Yuri Kuznetsov

Personal information
- Full name: Yuri Vladimirovich Kuznetsov
- Date of birth: 2 August 1958 (age 66)
- Place of birth: Novotroitsk, Orenburg Oblast, Russian SFSR
- Height: 1.78 m (5 ft 10 in)
- Position(s): Forward/Midfielder

Team information
- Current team: FC KAMAZ Naberezhnye Chelny (administrator)

Senior career*
- Years: Team / Apps / (Gls)
- 1977–1984: FC Turbina Naberezhnye Chelny / 192 / (41)
- 1986–1987: FC Turbina Brezhnev / 39 / (4)
- 1988: FC Rubin Kazan / 5 / (0)
- 1988–1993: FC KAMAZ Naberezhnye Chelny / 139 / (60)
- 1993: FC Neftekhimik Nizhnekamsk / 17 / (8)
- 1994: FC Metallurg Novotroitsk / 0 / (0)
- 1995: FC Rubin Kazan / 15 / (5)
- 1995–1996: FC KAMAZ-Chally-d Naberezhnye Chelny / 17 / (5)
- 1998: FC Neftyanik Bavly
- 1999: FC KAMAZ-Chally Naberezhnye Chelny / 1 / (0)

Managerial career
- 1997: FC KAMAZ-Chally Naberezhnye Chelny (administrator)
- 2008–: FC KAMAZ Naberezhnye Chelny (administrator)

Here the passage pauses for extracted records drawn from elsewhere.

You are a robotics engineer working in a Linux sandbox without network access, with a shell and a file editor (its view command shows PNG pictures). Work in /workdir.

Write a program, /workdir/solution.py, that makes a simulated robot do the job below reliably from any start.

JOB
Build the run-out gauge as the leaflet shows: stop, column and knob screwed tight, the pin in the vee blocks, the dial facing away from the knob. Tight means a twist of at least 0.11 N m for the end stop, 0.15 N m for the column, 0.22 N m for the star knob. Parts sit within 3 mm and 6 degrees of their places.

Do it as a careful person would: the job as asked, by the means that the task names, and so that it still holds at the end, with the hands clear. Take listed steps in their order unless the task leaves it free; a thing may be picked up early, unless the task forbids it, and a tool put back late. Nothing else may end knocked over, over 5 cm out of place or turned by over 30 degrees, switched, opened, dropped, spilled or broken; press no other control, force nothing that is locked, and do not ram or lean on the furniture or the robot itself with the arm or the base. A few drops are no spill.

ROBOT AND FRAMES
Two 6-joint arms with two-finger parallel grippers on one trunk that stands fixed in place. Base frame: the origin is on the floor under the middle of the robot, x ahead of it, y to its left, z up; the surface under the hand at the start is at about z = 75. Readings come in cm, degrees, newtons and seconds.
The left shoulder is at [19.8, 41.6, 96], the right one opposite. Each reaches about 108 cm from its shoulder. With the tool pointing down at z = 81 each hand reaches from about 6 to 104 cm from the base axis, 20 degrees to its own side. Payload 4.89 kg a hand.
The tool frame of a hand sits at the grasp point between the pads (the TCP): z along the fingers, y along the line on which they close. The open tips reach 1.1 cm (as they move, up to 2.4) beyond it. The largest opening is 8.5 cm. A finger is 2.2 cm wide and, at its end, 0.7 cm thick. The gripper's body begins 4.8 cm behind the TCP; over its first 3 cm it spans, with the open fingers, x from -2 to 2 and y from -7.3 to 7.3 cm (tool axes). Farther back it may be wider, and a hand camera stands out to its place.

= Yuri Kuznetsov (footballer, born 1958) =

Russian footballer and official

Yuri Vladimirovich Kuznetsov (Юрий Владимирович Кузнецов; born 2 August 1958) is a Russian professional football official and a former player. He works as an administrator with FC KAMAZ Naberezhnye Chelny.